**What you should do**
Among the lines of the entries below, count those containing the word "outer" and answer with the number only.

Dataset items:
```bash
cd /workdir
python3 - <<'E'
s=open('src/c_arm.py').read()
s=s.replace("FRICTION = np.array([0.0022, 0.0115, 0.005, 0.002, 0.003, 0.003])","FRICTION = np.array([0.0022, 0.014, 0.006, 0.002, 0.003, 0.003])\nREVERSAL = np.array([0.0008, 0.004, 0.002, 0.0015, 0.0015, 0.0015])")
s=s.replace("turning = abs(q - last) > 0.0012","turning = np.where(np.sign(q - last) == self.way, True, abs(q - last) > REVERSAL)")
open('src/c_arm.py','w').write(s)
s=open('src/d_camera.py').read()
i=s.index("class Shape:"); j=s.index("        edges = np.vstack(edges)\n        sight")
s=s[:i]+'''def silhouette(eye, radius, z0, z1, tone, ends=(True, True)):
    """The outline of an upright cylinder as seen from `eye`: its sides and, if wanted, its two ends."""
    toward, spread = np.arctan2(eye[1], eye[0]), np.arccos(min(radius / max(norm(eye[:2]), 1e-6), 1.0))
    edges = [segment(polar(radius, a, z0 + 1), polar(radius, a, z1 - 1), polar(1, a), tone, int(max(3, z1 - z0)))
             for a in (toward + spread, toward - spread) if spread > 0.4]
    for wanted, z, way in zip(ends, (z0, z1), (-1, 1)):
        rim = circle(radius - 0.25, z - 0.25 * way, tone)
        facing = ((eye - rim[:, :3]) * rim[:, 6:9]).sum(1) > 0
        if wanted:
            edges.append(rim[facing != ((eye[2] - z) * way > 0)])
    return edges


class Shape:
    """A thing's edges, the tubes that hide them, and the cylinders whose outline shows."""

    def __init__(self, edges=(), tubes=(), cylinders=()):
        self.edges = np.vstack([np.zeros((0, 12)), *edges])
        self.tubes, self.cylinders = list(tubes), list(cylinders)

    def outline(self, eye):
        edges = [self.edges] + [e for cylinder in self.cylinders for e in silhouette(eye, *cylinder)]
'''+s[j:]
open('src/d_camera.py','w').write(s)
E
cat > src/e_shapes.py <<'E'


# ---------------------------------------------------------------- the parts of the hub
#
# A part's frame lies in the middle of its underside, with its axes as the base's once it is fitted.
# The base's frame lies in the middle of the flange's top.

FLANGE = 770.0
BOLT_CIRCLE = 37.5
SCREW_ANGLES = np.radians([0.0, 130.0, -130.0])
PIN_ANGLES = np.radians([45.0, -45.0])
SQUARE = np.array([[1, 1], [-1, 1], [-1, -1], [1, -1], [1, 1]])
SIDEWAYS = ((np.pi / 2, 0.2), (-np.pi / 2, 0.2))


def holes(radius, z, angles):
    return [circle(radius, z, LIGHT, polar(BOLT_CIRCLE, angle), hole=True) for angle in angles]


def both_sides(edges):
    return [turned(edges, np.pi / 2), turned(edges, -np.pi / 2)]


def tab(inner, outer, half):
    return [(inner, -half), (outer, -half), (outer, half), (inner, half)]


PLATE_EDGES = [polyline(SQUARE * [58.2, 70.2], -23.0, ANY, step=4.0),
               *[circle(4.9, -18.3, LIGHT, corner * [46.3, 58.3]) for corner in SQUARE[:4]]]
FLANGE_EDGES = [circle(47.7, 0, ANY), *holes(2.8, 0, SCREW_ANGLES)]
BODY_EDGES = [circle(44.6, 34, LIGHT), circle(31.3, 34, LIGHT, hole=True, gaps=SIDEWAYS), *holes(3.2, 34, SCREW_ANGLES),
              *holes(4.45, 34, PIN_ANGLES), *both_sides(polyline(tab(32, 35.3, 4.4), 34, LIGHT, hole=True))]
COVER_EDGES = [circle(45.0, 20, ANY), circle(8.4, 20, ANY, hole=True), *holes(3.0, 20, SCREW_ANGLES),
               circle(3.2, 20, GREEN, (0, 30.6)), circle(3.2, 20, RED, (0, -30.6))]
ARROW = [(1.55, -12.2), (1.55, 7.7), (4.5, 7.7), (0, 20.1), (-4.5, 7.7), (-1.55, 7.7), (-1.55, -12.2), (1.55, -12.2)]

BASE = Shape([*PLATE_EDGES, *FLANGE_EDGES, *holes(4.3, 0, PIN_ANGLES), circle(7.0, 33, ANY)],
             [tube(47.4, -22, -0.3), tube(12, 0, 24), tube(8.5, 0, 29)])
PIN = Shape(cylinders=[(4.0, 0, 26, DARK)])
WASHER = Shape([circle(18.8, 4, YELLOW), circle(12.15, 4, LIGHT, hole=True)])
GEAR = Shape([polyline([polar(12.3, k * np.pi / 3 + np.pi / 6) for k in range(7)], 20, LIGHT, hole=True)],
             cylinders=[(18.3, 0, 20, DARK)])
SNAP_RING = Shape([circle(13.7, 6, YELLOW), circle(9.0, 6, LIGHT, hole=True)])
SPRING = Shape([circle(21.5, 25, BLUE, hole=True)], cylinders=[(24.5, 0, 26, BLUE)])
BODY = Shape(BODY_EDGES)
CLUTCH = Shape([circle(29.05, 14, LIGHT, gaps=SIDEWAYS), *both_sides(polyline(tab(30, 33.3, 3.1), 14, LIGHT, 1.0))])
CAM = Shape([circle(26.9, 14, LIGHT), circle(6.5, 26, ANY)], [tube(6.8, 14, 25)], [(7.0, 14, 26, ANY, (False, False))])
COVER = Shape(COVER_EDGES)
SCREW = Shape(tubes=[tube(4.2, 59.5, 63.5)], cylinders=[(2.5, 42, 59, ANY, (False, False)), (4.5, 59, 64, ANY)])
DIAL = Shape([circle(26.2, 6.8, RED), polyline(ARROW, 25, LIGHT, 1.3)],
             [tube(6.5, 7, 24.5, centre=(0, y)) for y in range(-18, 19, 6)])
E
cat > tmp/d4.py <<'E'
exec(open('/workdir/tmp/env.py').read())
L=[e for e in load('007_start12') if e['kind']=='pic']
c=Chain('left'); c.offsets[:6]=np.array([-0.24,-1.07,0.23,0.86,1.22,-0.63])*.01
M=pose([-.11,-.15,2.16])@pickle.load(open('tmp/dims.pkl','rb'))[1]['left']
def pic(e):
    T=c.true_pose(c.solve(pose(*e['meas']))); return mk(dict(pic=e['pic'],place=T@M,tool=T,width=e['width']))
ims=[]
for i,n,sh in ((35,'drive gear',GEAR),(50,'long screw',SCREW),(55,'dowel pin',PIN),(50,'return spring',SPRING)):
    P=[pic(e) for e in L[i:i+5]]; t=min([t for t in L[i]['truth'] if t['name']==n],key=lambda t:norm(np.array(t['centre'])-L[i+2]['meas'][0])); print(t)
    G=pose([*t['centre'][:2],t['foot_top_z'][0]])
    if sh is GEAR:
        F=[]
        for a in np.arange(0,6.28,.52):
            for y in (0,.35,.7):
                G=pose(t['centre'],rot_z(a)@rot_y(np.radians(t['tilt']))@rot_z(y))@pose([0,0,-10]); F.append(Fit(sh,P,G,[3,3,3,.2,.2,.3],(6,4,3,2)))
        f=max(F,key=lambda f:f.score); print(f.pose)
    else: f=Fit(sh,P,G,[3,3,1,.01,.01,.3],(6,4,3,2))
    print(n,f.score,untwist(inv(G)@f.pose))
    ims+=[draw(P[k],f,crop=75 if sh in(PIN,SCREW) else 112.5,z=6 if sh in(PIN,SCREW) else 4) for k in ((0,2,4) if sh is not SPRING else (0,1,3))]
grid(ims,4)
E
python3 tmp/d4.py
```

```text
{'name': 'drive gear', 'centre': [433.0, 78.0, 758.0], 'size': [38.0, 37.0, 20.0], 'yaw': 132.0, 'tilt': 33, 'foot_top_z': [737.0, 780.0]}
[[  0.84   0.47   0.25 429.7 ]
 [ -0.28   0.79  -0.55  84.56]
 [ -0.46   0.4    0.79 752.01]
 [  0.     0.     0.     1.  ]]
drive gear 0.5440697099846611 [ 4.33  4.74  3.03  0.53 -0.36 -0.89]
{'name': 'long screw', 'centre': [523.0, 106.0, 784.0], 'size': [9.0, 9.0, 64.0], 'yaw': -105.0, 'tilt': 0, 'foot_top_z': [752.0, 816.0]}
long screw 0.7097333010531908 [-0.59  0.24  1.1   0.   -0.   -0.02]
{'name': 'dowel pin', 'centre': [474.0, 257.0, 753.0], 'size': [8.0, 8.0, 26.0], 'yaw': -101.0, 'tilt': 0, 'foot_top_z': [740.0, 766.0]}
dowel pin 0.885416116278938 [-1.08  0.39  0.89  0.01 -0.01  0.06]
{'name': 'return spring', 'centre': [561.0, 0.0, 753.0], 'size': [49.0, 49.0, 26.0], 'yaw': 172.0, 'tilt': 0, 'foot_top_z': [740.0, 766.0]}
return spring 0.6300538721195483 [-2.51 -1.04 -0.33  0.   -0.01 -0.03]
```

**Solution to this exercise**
2